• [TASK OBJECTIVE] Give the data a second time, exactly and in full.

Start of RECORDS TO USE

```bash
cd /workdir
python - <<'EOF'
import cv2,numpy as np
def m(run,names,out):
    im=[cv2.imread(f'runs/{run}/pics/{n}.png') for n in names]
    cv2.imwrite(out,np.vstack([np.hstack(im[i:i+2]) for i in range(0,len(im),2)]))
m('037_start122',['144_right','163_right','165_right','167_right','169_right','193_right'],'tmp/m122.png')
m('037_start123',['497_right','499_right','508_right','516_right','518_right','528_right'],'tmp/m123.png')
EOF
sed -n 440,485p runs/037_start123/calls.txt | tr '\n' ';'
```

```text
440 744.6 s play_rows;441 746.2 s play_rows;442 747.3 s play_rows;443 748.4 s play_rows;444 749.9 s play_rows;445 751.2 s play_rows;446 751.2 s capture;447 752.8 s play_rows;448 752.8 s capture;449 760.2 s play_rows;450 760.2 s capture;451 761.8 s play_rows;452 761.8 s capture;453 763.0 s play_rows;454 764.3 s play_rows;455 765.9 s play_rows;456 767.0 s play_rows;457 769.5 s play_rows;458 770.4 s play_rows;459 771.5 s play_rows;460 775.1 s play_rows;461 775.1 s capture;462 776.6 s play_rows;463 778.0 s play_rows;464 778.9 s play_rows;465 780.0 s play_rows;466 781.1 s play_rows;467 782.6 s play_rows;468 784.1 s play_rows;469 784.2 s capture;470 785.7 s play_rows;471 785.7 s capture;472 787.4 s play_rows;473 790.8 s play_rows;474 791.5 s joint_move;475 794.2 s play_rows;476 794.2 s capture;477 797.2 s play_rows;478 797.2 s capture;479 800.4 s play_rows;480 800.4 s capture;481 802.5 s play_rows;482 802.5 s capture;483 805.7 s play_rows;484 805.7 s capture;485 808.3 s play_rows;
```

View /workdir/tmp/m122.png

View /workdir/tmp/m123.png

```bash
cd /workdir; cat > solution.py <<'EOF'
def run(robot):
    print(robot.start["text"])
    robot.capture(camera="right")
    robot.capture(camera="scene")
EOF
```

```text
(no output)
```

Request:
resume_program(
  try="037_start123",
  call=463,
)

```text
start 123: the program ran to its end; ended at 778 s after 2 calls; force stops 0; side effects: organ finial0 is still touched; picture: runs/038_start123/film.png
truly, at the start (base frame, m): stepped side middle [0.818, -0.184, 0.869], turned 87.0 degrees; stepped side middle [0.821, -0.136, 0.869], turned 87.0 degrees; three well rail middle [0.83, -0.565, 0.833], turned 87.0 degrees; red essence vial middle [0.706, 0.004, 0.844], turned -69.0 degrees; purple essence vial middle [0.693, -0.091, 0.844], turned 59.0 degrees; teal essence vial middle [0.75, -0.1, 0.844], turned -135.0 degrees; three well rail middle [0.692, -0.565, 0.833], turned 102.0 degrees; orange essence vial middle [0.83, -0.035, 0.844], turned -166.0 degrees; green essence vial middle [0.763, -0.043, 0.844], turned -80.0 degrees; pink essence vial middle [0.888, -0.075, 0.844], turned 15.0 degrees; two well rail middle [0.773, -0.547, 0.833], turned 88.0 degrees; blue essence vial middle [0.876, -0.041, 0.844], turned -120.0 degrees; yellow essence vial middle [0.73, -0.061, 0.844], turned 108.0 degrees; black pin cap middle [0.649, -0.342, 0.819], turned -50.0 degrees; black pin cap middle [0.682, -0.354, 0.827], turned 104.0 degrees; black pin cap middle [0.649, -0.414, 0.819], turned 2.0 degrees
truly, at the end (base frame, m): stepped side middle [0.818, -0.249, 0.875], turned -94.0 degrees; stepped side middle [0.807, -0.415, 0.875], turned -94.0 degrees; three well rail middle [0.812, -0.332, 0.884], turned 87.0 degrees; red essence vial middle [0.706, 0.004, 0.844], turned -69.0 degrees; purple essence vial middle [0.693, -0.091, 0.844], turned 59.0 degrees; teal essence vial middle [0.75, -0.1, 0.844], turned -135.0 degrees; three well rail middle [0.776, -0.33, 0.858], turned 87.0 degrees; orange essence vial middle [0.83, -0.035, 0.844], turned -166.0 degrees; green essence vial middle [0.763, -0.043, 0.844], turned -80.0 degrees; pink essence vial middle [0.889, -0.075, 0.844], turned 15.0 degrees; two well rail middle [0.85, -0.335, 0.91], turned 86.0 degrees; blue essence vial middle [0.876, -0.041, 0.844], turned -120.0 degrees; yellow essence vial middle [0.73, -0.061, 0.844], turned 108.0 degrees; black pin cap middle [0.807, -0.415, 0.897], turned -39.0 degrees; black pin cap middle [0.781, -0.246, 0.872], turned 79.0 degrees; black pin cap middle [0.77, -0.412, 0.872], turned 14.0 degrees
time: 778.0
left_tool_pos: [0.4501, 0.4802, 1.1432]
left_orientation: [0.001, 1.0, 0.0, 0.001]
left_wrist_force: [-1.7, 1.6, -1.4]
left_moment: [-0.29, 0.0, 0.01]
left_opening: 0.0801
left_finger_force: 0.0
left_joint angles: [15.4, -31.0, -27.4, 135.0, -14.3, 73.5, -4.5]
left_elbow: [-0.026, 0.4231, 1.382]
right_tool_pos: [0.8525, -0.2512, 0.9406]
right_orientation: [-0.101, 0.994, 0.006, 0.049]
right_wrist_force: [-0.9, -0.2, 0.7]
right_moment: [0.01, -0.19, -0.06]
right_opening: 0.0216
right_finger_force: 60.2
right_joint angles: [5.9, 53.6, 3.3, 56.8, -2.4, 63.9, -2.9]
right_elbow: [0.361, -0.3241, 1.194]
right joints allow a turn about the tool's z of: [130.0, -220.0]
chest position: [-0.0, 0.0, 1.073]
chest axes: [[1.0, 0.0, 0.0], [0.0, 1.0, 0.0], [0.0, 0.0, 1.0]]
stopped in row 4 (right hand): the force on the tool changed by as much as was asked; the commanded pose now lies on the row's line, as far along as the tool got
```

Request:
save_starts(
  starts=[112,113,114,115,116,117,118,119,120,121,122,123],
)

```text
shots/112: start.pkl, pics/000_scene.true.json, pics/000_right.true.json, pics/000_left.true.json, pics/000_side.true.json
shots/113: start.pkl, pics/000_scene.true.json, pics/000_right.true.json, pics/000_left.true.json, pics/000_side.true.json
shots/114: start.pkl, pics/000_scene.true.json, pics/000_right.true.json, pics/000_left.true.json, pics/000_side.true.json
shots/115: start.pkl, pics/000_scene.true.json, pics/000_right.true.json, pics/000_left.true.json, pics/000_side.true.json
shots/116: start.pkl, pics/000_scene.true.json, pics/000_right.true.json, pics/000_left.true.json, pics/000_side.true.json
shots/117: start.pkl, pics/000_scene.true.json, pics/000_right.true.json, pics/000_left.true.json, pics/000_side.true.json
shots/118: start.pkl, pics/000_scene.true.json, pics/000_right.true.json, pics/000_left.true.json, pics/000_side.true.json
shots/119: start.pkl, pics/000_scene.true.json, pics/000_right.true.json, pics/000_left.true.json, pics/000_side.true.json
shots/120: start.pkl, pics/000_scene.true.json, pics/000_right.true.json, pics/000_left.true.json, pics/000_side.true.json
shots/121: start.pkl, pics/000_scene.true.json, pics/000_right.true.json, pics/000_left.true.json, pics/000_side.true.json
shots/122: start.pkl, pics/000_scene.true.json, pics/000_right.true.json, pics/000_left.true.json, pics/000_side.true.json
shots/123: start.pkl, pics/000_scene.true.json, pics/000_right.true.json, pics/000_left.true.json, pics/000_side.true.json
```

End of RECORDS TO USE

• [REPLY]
```bash
cd /workdir
python - <<'EOF'
import cv2,numpy as np
def m(run,names,out):
    im=[cv2.imread(f'runs/{run}/pics/{n}.png') for n in names]
    cv2.imwrite(out,np.vstack([np.hstack(im[i:i+2]) for i in range(0,len(im),2)]))
m('037_start122',['144_right','163_right','165_right','167_right','169_right','193_right'],'tmp/m122.png')
m('037_start123',['497_right','499_right','508_right','516_right','518_right','528_right'],'tmp/m123.png')
EOF
sed -n 440,485p runs/037_start123/calls.txt | tr '\n' ';'
```

```text
440 744.6 s play_rows;441 746.2 s play_rows;442 747.3 s play_rows;443 748.4 s play_rows;444 749.9 s play_rows;445 751.2 s play_rows;446 751.2 s capture;447 752.8 s play_rows;448 752.8 s capture;449 760.2 s play_rows;450 760.2 s capture;451 761.8 s play_rows;452 761.8 s capture;453 763.0 s play_rows;454 764.3 s play_rows;455 765.9 s play_rows;456 767.0 s play_rows;457 769.5 s play_rows;458 770.4 s play_rows;459 771.5 s play_rows;460 775.1 s play_rows;461 775.1 s capture;462 776.6 s play_rows;463 778.0 s play_rows;464 778.9 s play_rows;465 780.0 s play_rows;466 781.1 s play_rows;467 782.6 s play_rows;468 784.1 s play_rows;469 784.2 s capture;470 785.7 s play_rows;471 785.7 s capture;472 787.4 s play_rows;473 790.8 s play_rows;474 791.5 s joint_move;475 794.2 s play_rows;476 794.2 s capture;477 797.2 s play_rows;478 797.2 s capture;479 800.4 s play_rows;480 800.4 s capture;481 802.5 s play_rows;482 802.5 s capture;483 805.7 s play_rows;484 805.7 s capture;485 808.3 s play_rows;
```

View /workdir/tmp/m122.png

View /workdir/tmp/m123.png

```bash
cd /workdir; cat > solution.py <<'EOF'
def run(robot):
    print(robot.start["text"])
    robot.capture(camera="right")
    robot.capture(camera="scene")
EOF
```

```text
(no output)
```

Request:
resume_program(
  try="037_start123",
  call=463,
)

```text
start 123: the program ran to its end; ended at 778 s after 2 calls; force stops 0; side effects: organ finial0 is still touched; picture: runs/038_start123/film.png
truly, at the start (base frame, m): stepped side middle [0.818, -0.184, 0.869], turned 87.0 degrees; stepped side middle [0.821, -0.136, 0.869], turned 87.0 degrees; three well rail middle [0.83, -0.565, 0.833], turned 87.0 degrees; red essence vial middle [0.706, 0.004, 0.844], turned -69.0 degrees; purple essence vial middle [0.693, -0.091, 0.844], turned 59.0 degrees; teal essence vial middle [0.75, -0.1, 0.844], turned -135.0 degrees; three well rail middle [0.692, -0.565, 0.833], turned 102.0 degrees; orange essence vial middle [0.83, -0.035, 0.844], turned -166.0 degrees; green essence vial middle [0.763, -0.043, 0.844], turned -80.0 degrees; pink essence vial middle [0.888, -0.075, 0.844], turned 15.0 degrees; two well rail middle [0.773, -0.547, 0.833], turned 88.0 degrees; blue essence vial middle [0.876, -0.041, 0.844], turned -120.0 degrees; yellow essence vial middle [0.73, -0.061, 0.844], turned 108.0 degrees; black pin cap middle [0.649, -0.342, 0.819], turned -50.0 degrees; black pin cap middle [0.682, -0.354, 0.827], turned 104.0 degrees; black pin cap middle [0.649, -0.414, 0.819], turned 2.0 degrees
truly, at the end (base frame, m): stepped side middle [0.818, -0.249, 0.875], turned -94.0 degrees; stepped side middle [0.807, -0.415, 0.875], turned -94.0 degrees; three well rail middle [0.812, -0.332, 0.884], turned 87.0 degrees; red essence vial middle [0.706, 0.004, 0.844], turned -69.0 degrees; purple essence vial middle [0.693, -0.091, 0.844], turned 59.0 degrees; teal essence vial middle [0.75, -0.1, 0.844], turned -135.0 degrees; three well rail middle [0.776, -0.33, 0.858], turned 87.0 degrees; orange essence vial middle [0.83, -0.035, 0.844], turned -166.0 degrees; green essence vial middle [0.763, -0.043, 0.844], turned -80.0 degrees; pink essence vial middle [0.889, -0.075, 0.844], turned 15.0 degrees; two well rail middle [0.85, -0.335, 0.91], turned 86.0 degrees; blue essence vial middle [0.876, -0.041, 0.844], turned -120.0 degrees; yellow essence vial middle [0.73, -0.061, 0.844], turned 108.0 degrees; black pin cap middle [0.807, -0.415, 0.897], turned -39.0 degrees; black pin cap middle [0.781, -0.246, 0.872], turned 79.0 degrees; black pin cap middle [0.77, -0.412, 0.872], turned 14.0 degrees
time: 778.0
left_tool_pos: [0.4501, 0.4802, 1.1432]
left_orientation: [0.001, 1.0, 0.0, 0.001]
left_wrist_force: [-1.7, 1.6, -1.4]
left_moment: [-0.29, 0.0, 0.01]
left_opening: 0.0801
left_finger_force: 0.0
left_joint angles: [15.4, -31.0, -27.4, 135.0, -14.3, 73.5, -4.5]
left_elbow: [-0.026, 0.4231, 1.382]
right_tool_pos: [0.8525, -0.2512, 0.9406]
right_orientation: [-0.101, 0.994, 0.006, 0.049]
right_wrist_force: [-0.9, -0.2, 0.7]
right_moment: [0.01, -0.19, -0.06]
right_opening: 0.0216
right_finger_force: 60.2
right_joint angles: [5.9, 53.6, 3.3, 56.8, -2.4, 63.9, -2.9]
right_elbow: [0.361, -0.3241, 1.194]
right joints allow a turn about the tool's z of: [130.0, -220.0]
chest position: [-0.0, 0.0, 1.073]
chest axes: [[1.0, 0.0, 0.0], [0.0, 1.0, 0.0], [0.0, 0.0, 1.0]]
stopped in row 4 (right hand): the force on the tool changed by as much as was asked; the commanded pose now lies on the row's line, as far along as the tool got
```

Request:
save_starts(
  starts=[112,113,114,115,116,117,118,119,120,121,122,123],
)

```text
shots/112: start.pkl, pics/000_scene.true.json, pics/000_right.true.json, pics/000_left.true.json, pics/000_side.true.json
shots/113: start.pkl, pics/000_scene.true.json, pics/000_right.true.json, pics/000_left.true.json, pics/000_side.true.json
shots/114: start.pkl, pics/000_scene.true.json, pics/000_right.true.json, pics/000_left.true.json, pics/000_side.true.json
shots/115: start.pkl, pics/000_scene.true.json, pics/000_right.true.json, pics/000_left.true.json, pics/000_side.true.json
shots/116: start.pkl, pics/000_scene.true.json, pics/000_right.true.json, pics/000_left.true.json, pics/000_side.true.json
shots/117: start.pkl, pics/000_scene.true.json, pics/000_right.true.json, pics/000_left.true.json, pics/000_side.true.json
shots/118: start.pkl, pics/000_scene.true.json, pics/000_right.true.json, pics/000_left.true.json, pics/000_side.true.json
shots/119: start.pkl, pics/000_scene.true.json, pics/000_right.true.json, pics/000_left.true.json, pics/000_side.true.json
shots/120: start.pkl, pics/000_scene.true.json, pics/000_right.true.json, pics/000_left.true.json, pics/000_side.true.json
shots/121: start.pkl, pics/000_scene.true.json, pics/000_right.true.json, pics/000_left.true.json, pics/000_side.true.json
shots/122: start.pkl, pics/000_scene.true.json, pics/000_right.true.json, pics/000_left.true.json, pics/000_side.true.json
shots/123: start.pkl, pics/000_scene.true.json, pics/000_right.true.json, pics/000_left.true.json, pics/000_side.true.json
```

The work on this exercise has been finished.